Equating with (7) we get:

\[\delta_1=-\gamma_1\alpha_1\] Substituting _1 into (8) yields:

\[\varepsilon_z=\delta_0-\gamma_1\alpha_1u+\mu...(9)\] Substitute \(\varepsilon_z\) from (9) into (6):

\[z=\gamma_0+\gamma_1\alpha_0+\gamma_1\alpha_1u+\gamma_1\varepsilon_x+(\delta_0-\gamma_1\alpha_1u+\mu)\] \[\therefore z=\alpha_0+\alpha_1\gamma_0+\alpha_1\varepsilon_x+\mu...(10)\] Equation (10) is the data generating process (DGP) for z. In this equation, z does not depend on u, and hence \(cov(z,u)=0\). However, x is not included in (10) either; so how is z correlated with x? The answer is that z is generated with the same error term that generates x from u.

We test this with a simulation. The R code is included.

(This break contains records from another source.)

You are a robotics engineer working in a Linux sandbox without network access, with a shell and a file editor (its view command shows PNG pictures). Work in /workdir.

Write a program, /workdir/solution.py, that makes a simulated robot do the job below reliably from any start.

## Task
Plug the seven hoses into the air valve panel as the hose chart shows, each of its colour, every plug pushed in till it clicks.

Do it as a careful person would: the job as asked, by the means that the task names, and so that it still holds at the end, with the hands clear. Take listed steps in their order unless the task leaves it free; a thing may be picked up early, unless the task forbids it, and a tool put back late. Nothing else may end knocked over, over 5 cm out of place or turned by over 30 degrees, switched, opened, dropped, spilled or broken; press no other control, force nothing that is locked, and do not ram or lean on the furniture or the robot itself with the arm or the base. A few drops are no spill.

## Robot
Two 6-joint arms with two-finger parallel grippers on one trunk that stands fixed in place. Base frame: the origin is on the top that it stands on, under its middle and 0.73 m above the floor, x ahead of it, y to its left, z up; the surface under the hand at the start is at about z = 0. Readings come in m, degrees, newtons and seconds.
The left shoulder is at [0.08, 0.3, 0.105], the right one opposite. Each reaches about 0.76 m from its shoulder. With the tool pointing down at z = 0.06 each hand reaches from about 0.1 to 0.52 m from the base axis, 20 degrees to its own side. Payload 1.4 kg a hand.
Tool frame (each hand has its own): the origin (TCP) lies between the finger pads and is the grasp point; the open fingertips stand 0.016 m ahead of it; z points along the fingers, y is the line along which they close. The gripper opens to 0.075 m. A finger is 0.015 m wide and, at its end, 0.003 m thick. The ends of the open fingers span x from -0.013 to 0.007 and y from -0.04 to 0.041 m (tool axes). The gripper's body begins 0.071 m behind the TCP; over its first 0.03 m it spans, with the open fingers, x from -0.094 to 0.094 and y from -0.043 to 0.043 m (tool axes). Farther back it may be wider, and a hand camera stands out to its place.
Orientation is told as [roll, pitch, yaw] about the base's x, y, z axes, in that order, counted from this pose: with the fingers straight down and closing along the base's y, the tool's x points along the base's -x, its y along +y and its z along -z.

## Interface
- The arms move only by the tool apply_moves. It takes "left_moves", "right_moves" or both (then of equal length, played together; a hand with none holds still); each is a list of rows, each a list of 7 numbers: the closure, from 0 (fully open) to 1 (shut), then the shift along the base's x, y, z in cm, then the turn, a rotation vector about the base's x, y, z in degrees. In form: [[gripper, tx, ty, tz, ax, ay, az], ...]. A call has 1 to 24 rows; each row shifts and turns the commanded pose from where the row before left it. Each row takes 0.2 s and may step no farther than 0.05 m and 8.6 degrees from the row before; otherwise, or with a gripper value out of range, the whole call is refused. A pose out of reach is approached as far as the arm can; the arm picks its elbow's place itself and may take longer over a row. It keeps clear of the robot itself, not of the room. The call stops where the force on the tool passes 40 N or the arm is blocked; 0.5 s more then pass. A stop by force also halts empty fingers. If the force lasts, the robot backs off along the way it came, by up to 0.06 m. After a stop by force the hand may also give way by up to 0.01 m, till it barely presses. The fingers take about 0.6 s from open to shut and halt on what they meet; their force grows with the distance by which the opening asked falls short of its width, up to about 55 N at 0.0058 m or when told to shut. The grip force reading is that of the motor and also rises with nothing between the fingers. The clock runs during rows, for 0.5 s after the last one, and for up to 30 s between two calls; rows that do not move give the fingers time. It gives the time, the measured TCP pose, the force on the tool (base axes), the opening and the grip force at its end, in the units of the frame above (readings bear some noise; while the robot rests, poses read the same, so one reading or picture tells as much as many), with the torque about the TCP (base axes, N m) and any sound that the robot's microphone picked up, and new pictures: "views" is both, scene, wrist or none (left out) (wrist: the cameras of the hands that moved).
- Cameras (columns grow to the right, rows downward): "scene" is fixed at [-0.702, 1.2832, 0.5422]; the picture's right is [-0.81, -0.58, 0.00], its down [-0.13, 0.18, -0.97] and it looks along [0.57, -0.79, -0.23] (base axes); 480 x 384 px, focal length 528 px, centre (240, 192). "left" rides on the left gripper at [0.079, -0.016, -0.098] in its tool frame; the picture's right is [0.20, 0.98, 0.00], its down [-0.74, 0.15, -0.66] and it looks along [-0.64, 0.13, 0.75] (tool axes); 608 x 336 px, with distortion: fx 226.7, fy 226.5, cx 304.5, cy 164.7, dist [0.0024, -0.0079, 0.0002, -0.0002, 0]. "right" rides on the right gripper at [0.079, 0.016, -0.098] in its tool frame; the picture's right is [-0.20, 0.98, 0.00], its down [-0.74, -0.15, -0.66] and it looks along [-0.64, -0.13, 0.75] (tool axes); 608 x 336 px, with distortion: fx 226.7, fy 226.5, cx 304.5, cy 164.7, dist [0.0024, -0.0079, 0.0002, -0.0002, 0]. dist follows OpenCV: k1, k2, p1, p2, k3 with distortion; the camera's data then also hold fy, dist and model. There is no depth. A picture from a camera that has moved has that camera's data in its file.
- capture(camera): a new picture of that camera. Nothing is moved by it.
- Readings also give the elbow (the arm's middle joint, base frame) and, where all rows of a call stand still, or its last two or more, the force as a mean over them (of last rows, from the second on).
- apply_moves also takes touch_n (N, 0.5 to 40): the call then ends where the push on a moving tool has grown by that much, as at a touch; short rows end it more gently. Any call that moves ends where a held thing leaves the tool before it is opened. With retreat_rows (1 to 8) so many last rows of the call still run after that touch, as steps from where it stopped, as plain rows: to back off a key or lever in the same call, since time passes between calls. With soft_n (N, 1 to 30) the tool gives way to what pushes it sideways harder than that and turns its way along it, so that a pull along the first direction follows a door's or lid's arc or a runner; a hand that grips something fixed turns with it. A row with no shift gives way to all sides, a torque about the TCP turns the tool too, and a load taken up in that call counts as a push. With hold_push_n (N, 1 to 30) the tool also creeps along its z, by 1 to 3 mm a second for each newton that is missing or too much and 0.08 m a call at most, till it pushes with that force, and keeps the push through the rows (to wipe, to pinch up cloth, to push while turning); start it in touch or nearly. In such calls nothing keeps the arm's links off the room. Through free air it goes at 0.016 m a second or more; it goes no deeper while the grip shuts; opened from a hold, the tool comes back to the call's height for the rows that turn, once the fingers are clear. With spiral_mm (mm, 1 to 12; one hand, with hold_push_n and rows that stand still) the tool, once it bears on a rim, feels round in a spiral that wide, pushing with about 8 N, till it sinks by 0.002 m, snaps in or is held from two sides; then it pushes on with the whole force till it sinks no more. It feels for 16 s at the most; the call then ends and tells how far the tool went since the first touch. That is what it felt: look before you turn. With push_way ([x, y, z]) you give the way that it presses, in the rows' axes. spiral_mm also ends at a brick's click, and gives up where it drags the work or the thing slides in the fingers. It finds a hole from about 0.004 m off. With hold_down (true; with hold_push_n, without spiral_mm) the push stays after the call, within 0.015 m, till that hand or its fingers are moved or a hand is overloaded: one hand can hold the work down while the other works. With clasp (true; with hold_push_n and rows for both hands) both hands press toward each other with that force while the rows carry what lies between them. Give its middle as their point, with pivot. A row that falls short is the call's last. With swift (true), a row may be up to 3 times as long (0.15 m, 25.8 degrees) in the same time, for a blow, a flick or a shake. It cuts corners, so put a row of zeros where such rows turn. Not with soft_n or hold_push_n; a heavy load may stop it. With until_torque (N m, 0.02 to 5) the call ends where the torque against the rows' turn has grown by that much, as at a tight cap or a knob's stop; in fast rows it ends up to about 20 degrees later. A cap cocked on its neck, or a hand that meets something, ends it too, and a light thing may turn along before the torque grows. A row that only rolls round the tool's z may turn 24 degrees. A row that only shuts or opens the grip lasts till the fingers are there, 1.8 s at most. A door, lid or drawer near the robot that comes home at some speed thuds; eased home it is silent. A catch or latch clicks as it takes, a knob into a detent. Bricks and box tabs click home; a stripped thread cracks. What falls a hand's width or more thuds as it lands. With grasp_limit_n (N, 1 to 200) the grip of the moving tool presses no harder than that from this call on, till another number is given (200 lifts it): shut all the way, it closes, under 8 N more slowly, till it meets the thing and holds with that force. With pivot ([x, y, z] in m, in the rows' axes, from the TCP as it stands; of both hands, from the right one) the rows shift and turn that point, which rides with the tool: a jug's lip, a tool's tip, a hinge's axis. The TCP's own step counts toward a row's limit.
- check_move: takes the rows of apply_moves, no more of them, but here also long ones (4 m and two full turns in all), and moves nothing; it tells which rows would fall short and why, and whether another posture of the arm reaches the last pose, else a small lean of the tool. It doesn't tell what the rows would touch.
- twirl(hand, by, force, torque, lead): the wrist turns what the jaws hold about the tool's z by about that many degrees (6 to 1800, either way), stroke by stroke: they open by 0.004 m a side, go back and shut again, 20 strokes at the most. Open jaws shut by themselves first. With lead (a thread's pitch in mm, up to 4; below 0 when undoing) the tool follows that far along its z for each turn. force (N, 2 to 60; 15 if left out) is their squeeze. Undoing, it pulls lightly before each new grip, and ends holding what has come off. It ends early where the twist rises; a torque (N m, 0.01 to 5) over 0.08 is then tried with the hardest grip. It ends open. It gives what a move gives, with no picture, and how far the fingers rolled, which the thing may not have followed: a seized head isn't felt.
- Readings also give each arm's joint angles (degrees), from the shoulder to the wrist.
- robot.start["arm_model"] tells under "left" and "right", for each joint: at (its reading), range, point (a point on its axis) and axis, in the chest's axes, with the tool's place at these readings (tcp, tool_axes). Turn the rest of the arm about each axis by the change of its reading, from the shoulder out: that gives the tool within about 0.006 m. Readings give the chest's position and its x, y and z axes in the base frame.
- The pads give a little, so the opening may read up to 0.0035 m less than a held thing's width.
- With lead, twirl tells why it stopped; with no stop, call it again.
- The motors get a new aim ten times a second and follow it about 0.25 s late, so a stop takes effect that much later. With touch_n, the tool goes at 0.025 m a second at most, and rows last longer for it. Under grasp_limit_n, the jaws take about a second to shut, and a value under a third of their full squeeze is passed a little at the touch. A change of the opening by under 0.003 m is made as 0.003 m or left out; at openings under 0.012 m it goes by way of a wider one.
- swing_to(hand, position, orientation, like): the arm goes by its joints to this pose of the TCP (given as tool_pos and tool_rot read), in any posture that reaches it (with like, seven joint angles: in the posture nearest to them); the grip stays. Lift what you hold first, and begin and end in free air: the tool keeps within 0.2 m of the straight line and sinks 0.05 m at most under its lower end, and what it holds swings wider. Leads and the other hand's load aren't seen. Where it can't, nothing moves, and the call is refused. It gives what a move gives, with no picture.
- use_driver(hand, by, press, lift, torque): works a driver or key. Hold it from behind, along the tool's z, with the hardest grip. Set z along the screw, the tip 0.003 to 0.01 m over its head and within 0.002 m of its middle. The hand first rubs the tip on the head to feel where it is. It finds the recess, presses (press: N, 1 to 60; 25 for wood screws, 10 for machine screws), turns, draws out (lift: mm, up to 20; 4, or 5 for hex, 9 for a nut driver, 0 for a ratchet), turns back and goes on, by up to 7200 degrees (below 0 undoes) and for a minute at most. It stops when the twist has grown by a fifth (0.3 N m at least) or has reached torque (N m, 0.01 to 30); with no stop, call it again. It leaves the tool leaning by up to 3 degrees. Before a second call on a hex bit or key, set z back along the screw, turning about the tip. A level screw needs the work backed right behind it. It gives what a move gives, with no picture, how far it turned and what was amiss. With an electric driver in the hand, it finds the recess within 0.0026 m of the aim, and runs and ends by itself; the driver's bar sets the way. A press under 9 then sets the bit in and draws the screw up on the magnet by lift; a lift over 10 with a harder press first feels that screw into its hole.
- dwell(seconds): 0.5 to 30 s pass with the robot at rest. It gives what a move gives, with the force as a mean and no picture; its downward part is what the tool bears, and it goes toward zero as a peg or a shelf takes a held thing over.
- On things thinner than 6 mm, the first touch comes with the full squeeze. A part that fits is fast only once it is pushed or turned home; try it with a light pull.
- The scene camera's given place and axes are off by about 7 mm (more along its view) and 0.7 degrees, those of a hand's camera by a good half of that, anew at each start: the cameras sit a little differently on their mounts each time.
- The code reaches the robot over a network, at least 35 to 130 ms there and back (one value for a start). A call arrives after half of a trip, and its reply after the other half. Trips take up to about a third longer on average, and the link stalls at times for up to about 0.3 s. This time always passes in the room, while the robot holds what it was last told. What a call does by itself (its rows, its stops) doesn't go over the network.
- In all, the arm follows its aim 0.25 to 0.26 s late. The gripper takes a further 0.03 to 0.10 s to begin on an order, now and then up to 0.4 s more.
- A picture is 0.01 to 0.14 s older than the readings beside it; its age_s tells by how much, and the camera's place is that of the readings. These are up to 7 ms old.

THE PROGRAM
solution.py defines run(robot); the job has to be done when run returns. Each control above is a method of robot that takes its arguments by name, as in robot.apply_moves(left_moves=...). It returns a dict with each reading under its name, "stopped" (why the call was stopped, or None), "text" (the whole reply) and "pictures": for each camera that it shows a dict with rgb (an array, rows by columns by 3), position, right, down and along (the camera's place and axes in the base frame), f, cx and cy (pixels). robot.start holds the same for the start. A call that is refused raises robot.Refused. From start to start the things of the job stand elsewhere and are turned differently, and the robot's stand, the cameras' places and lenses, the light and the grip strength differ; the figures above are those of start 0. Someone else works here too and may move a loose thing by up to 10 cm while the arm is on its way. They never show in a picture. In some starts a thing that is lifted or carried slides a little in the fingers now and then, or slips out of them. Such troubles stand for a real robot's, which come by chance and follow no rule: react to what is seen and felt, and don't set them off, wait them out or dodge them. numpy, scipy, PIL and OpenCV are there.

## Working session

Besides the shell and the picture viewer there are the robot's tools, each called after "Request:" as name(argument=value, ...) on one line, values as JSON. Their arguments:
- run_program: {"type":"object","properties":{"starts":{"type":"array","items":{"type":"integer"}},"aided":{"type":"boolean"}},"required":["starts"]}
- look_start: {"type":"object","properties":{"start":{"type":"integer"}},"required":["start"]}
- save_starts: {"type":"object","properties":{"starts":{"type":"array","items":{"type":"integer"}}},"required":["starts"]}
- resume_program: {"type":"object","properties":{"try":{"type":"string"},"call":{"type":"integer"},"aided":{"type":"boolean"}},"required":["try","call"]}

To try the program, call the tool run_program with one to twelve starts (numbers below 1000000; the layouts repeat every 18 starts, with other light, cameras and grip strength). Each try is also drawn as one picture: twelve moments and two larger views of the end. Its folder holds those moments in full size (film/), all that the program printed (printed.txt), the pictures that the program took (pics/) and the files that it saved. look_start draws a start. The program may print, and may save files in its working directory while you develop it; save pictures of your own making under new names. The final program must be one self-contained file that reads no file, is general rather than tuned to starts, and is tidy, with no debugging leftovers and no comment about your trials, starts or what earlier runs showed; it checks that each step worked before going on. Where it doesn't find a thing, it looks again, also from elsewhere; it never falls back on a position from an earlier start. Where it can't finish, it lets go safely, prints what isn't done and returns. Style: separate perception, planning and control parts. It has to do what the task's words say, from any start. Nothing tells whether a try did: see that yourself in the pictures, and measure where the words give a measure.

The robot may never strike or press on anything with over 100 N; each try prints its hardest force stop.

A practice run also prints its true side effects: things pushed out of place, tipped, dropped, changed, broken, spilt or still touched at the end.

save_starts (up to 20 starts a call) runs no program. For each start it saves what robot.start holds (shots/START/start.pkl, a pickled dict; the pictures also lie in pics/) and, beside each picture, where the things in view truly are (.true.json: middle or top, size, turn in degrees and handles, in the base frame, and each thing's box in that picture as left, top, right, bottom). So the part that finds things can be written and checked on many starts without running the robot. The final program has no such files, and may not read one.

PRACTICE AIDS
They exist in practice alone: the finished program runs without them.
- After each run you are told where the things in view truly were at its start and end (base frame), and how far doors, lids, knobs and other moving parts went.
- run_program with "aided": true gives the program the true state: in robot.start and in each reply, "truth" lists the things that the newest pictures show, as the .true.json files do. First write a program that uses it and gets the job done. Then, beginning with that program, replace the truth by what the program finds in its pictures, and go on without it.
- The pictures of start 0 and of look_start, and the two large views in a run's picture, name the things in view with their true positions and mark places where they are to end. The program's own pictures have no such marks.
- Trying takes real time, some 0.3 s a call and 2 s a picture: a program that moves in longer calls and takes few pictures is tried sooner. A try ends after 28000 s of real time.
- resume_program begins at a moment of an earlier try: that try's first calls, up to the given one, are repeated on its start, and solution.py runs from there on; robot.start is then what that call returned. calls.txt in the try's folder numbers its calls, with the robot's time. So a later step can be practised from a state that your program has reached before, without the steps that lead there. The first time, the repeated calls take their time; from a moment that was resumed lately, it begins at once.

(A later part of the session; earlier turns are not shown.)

1. Parameters: \[\alpha_0=\alpha_1=\gamma_0=\gamma_1=1\] \[\sigma_{\varepsilon_x}^2=2\] \[\sigma_\mu^2=0.5\]

# Packages
library(ggplot2)
library(gridExtra)

# 1. Parameters
sd.ex = 2 # Standard deviation of ex
sd.mu = 0.5 # Standard deviation of mu
n = 100

2. Generate u as a uniform distribution between 0 and 10.

set.seed(0)
u = sort(runif(n, 0, 10))

3. Generate \(\varepsilon_x\) as a normal distribution with mean = 0 and \(\sigma_{\varepsilon_x}^2=2\).

set.seed(0)
ex = rnorm(n, sd=sd.ex)

4. Generate x from u and _x using (4).

x = 1 + u + ex

5. Generate z from _x using (10).

set.seed(0)
mu = rnorm(n, sd=sd.mu)
z = 2 + ex + mu

6. Test that the conditions hold.

# Scatterplots
g1 = ggplot(mapping = aes(y=x, x=u)) + geom_point(size=1) + geom_smooth(method = "lm")
g2 = ggplot(mapping = aes(y=z, x=x)) + geom_point(size=1) + geom_smooth(method = "lm")
g3 = ggplot(mapping = aes(y=z, x=u)) + geom_point(size=1) + geom_smooth(method = "lm")
grid.arrange(g1, g2, g3, ncol=2)

## `geom_smooth()` using formula = 'y ~ x'
## `geom_smooth()` using formula = 'y ~ x'
## `geom_smooth()` using formula = 'y ~ x'

# Correlations
cor(x,u)

## [1] 0.8381772

cor(z,x)

## [1] 0.5509224

cor(z,u)

## [1] 0.00660519

We can see that \(r_{x,u}\) and \(r_{x,x}\) are significantly different than zero and \(r_{z,u}\) is almost equal to zero.

Result: The simulation supports the proof.

I hope you enjoyed this demonstration and that it is a useful contribution to our community.